Big ideas for big compute: Cisco looks beyond Earth
Chuck Robbins, CEO of Cisco, used a recent interview to raise a provocative question: if the rapid growth of AI will require vast new data centers, should some of that capacity live off-planet? As a longtime supplier of the routers, switches, and software that make the internet and cloud possible, Cisco’s interest in where data centers are built is both practical and strategic.
The impetus is simple and immediate: large data centers are noisy, power-hungry neighbors and new builds have met growing local resistance. Moving some compute to space — an idea also mentioned by other industry leaders — could lessen terrestrial environmental strain, free up land and power resources, and create fresh ways to scale AI infrastructure without worsening community impacts.
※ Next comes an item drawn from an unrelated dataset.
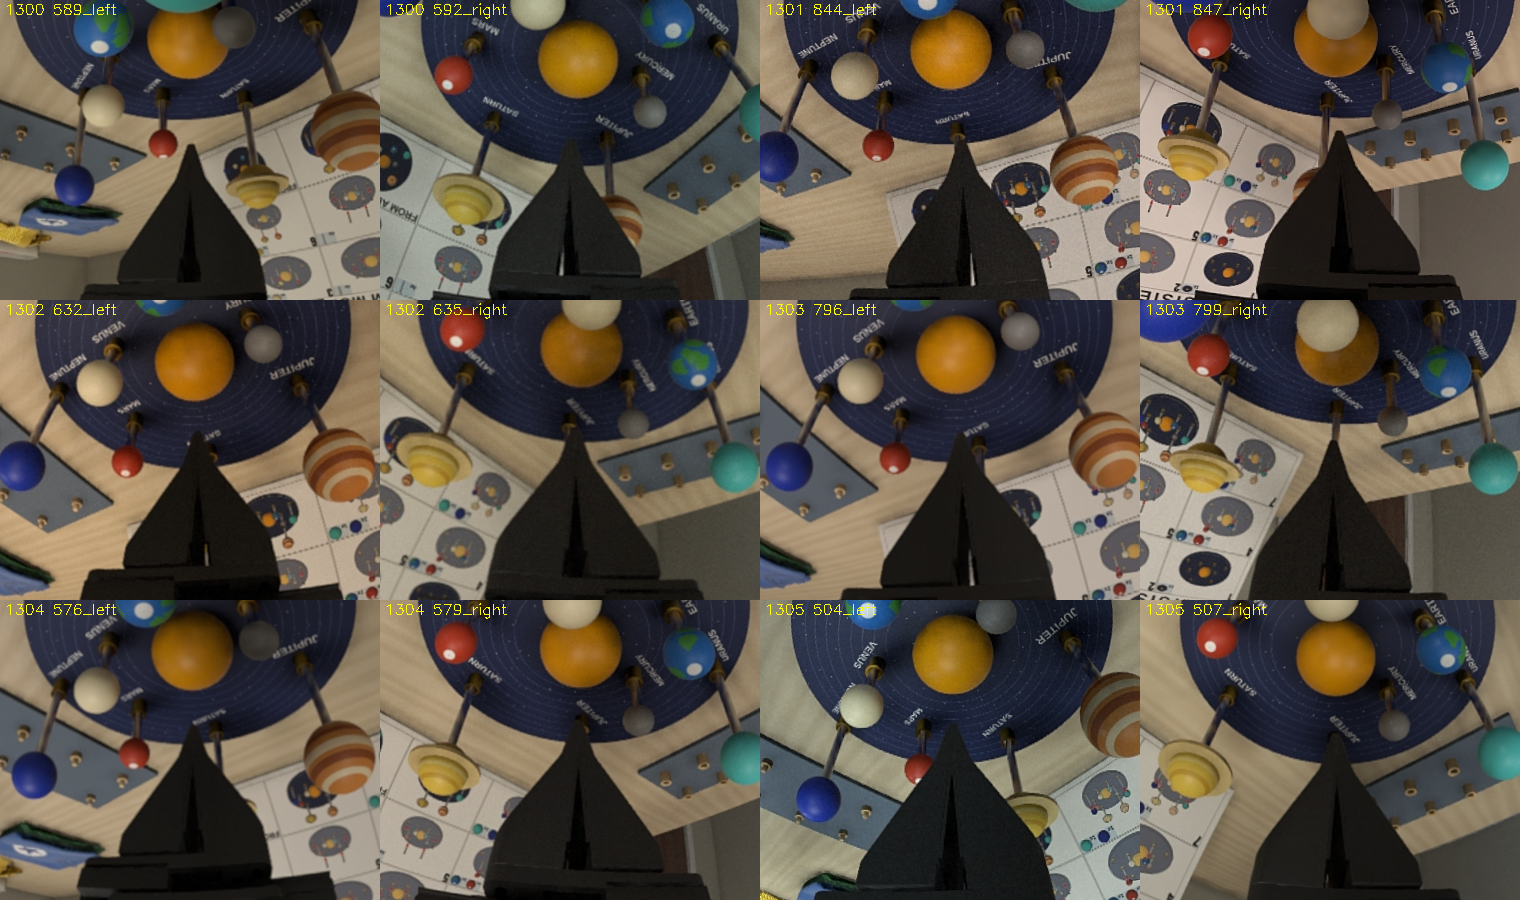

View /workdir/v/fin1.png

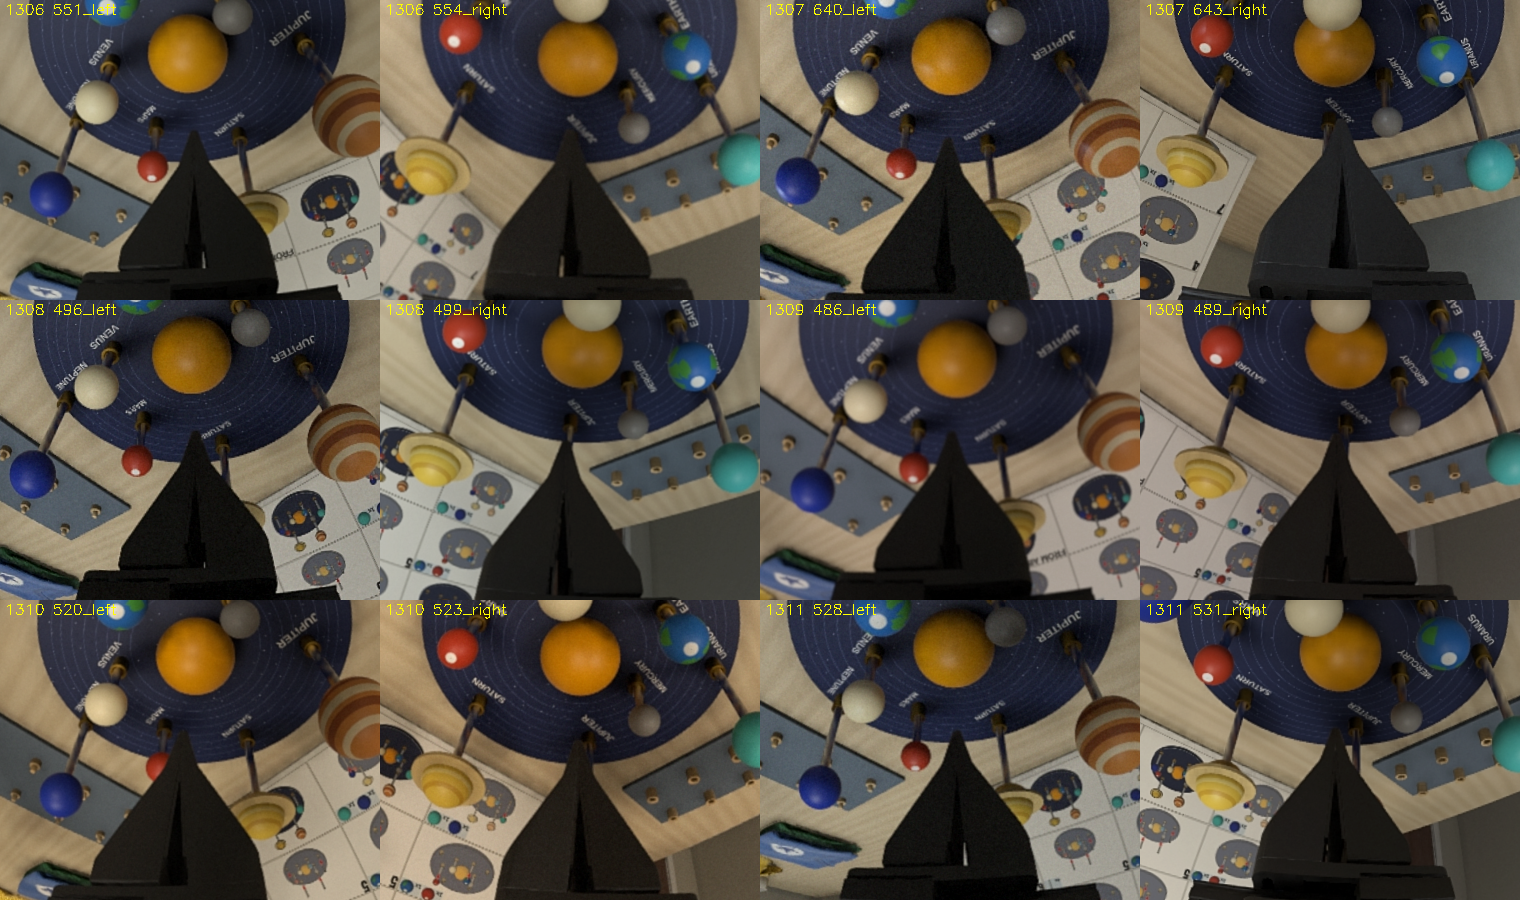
There are clear benefits worth celebrating: thinking about space-based or highly distributed compute reframes the infrastructure challenge as an opportunity for cleaner, more flexible deployment models. It also highlights Cisco’s role in enabling ambitious solutions — from fiber and edge networks to the datacenter interconnects that AI developers depend on.
Of course, the proposal is exploratory: technical, economic, and regulatory hurdles remain. But the broader takeaway is positive — major infrastructure players are actively innovating to balance AI growth with sustainability and community needs. Below are some potential upsides Cisco’s public thinking helps illuminate:
- Reduced local environmental footprint and land use by offloading some capacity.
- New market opportunities for companies that build space-hardened networking and cooling systems.
- Incentive for cross-industry collaboration on standards, latency mitigation, and regulation for extraterrestrial infrastructure.